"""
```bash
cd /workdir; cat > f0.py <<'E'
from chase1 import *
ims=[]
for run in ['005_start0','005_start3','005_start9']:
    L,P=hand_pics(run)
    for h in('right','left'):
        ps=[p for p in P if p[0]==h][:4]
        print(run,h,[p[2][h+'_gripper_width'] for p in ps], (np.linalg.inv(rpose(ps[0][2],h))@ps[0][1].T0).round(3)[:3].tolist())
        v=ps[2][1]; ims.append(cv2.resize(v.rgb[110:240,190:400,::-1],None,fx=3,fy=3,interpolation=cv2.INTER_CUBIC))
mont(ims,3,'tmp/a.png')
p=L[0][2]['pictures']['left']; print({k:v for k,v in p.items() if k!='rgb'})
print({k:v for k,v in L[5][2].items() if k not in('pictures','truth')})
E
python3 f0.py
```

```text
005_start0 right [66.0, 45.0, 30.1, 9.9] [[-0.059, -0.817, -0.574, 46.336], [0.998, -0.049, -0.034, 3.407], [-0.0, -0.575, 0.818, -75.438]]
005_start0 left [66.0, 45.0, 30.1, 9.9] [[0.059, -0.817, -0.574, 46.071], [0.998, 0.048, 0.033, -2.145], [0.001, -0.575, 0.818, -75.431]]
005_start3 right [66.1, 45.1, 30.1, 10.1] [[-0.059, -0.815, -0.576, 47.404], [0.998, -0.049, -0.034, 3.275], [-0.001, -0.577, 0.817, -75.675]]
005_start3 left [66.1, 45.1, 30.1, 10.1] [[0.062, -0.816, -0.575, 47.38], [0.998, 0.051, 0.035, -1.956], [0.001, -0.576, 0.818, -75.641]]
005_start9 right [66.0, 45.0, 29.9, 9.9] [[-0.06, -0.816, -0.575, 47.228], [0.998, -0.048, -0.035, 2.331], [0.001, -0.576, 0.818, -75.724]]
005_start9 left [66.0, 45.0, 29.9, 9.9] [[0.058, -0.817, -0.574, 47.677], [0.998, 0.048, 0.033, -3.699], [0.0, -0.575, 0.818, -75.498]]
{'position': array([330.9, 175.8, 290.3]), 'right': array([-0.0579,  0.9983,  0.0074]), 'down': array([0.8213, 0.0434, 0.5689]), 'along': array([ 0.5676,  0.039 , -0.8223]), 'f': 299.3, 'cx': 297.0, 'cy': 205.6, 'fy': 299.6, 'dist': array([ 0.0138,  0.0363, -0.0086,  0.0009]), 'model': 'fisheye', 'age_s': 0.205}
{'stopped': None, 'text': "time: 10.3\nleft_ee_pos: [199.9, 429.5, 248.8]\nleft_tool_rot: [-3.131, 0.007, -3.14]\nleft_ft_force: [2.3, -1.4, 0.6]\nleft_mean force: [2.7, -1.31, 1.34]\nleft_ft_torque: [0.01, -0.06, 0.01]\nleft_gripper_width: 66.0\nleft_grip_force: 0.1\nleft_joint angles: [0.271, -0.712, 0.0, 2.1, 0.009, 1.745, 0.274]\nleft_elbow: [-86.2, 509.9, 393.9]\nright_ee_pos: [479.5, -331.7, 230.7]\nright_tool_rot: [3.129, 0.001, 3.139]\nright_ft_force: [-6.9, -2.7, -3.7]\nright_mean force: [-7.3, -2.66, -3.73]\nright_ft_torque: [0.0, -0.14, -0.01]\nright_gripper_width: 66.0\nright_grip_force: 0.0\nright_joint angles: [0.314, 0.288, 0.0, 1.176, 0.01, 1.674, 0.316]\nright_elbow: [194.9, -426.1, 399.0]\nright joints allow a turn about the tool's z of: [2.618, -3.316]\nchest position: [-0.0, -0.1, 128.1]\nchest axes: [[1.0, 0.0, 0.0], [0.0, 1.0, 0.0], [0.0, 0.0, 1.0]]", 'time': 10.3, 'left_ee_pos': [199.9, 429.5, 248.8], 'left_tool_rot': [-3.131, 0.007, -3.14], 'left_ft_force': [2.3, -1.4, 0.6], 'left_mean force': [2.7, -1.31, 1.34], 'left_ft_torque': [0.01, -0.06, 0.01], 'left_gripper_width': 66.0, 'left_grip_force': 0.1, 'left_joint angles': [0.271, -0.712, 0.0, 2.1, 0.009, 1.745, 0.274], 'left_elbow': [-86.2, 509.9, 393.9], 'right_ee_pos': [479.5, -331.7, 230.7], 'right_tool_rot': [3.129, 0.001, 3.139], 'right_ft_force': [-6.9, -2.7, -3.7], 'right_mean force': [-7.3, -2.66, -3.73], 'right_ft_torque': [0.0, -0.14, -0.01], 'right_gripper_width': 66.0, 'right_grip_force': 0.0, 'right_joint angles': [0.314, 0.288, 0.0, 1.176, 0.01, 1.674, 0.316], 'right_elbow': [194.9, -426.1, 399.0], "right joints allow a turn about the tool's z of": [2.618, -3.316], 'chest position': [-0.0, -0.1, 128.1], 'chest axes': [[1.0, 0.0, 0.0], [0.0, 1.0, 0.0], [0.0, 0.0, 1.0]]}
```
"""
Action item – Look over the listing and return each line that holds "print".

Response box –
        print(run,h,[p[2][h+'_gripper_width'] for p in ps], (np.linalg.inv(rpose(ps[0][2],h))@ps[0][1].T0).round(3)[:3].tolist())
p=L[0][2]['pictures']['left']; print({k:v for k,v in p.items() if k!='rgb'})
print({k:v for k,v in L[5][2].items() if k not in('pictures','truth')})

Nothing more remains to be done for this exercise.